Yes, kind reader, I was also mortified to learn of the return of our colleague Leandro Narloch to the list of columnists for this Folha. I consider it undeniable that his books and texts have helped to poison the Brazilian public debate. Narlochism is just an auxiliary line of Pocketlavism.
The point is that there is method in the work of the scribe from Curitiba. Whether talking about the indigenous people of Brazil, Zumbi dos Palmares, the glories of economic liberalism or the climate crisis, Narloch’s specialties are:
1) Take a comma and make it a full page.
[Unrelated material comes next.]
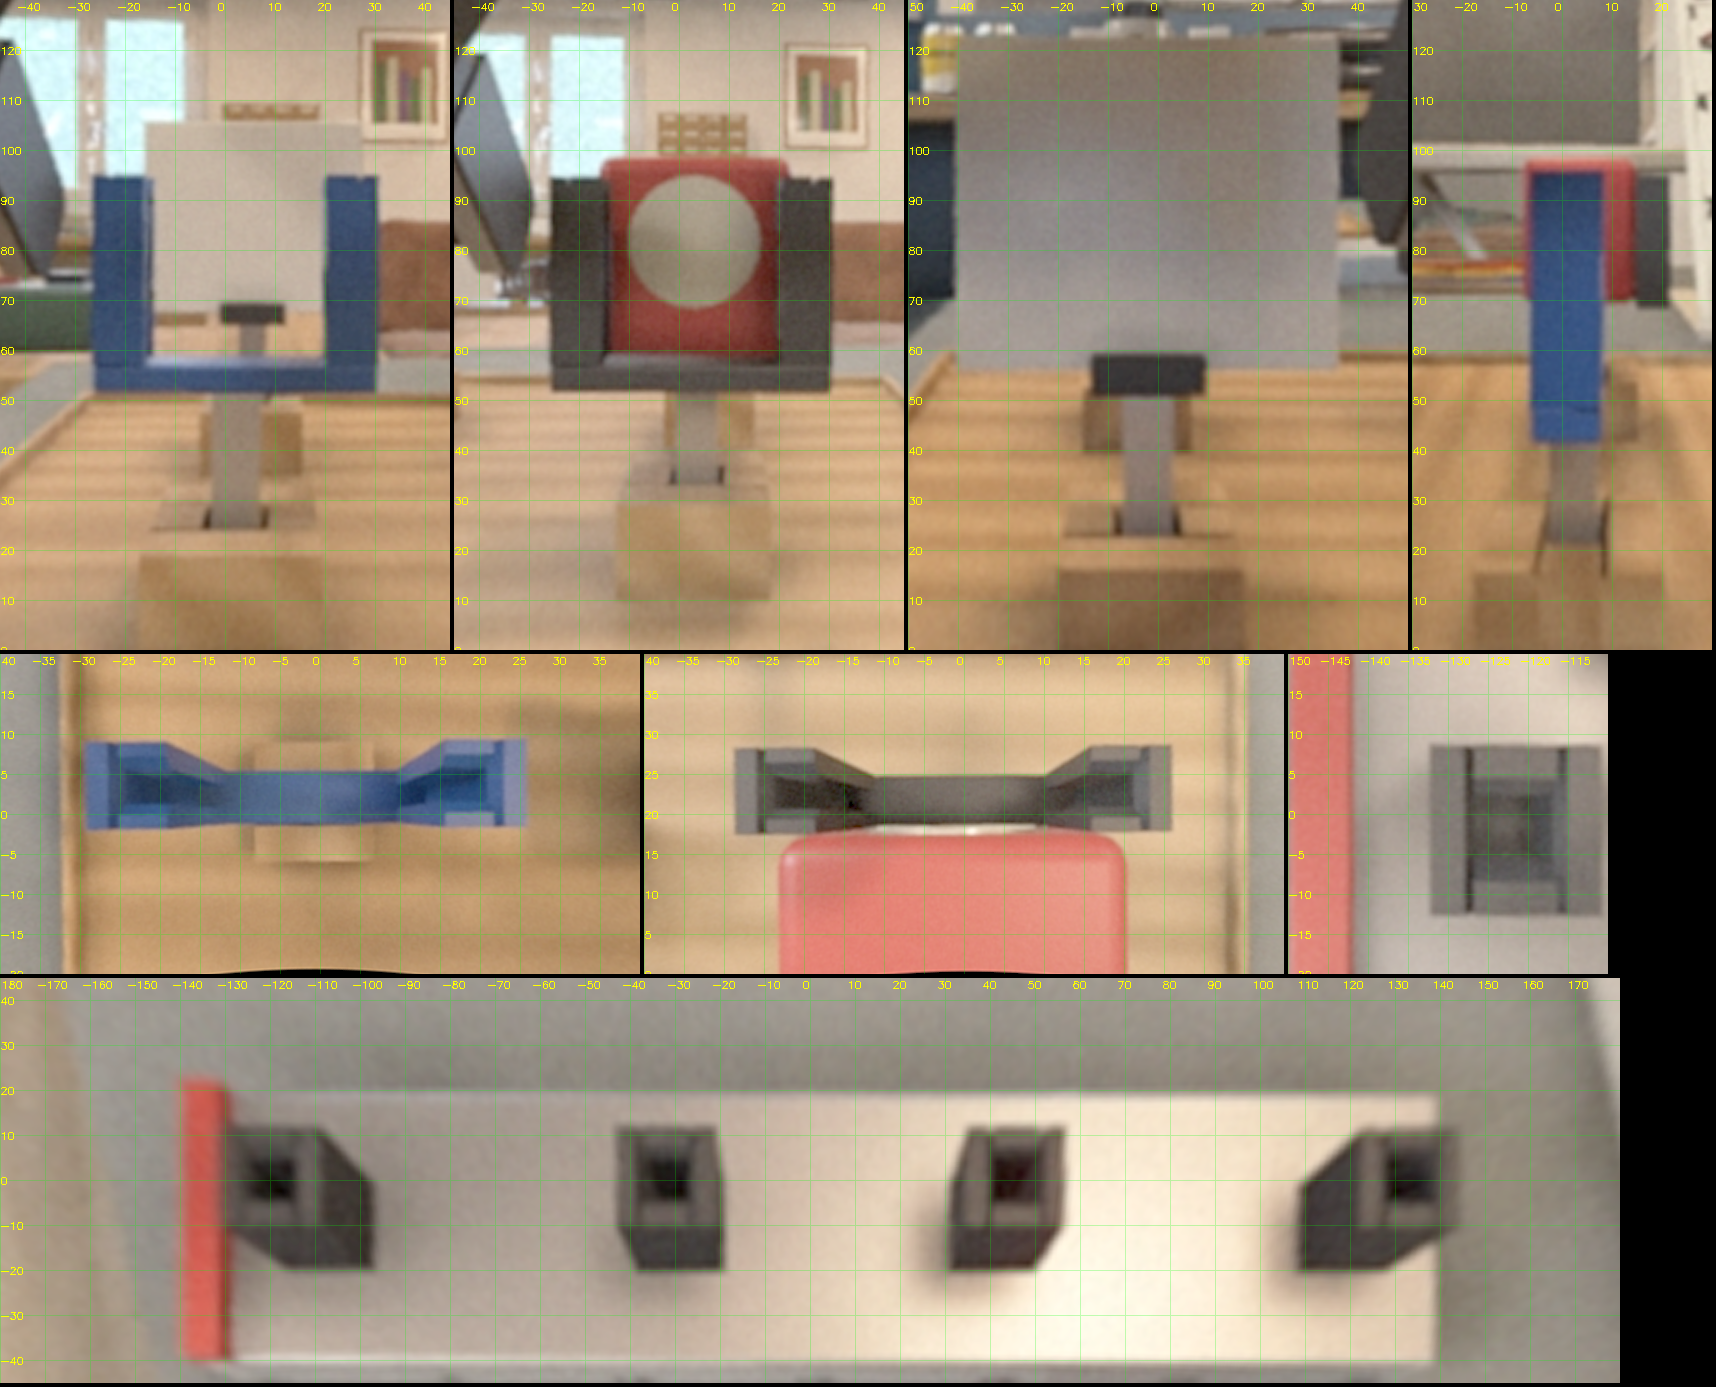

For him, the context of the facts does not matter, only slightly dissonant (and, in general, not very relevant) details that allow him to say “A-ha, here’s what they were hiding from you, reader”;
2) Using and abusing what is called anecdotal evidence: what So-and-so or Sicrano saw once or twice is something that, for him, has the same weight as years of carefully controlled observations and statistical analyses;
3) Sheer inability to interpret complex themes that he apparently does not master.
His debut column here brings good examples of maracutaias 1 and 3. By circumscribing the problem of the climate crisis to the number of people directly killed by natural disasters in the last century, Narloch strains the mosquito and swallows the camel, as the good man would say Nazarene.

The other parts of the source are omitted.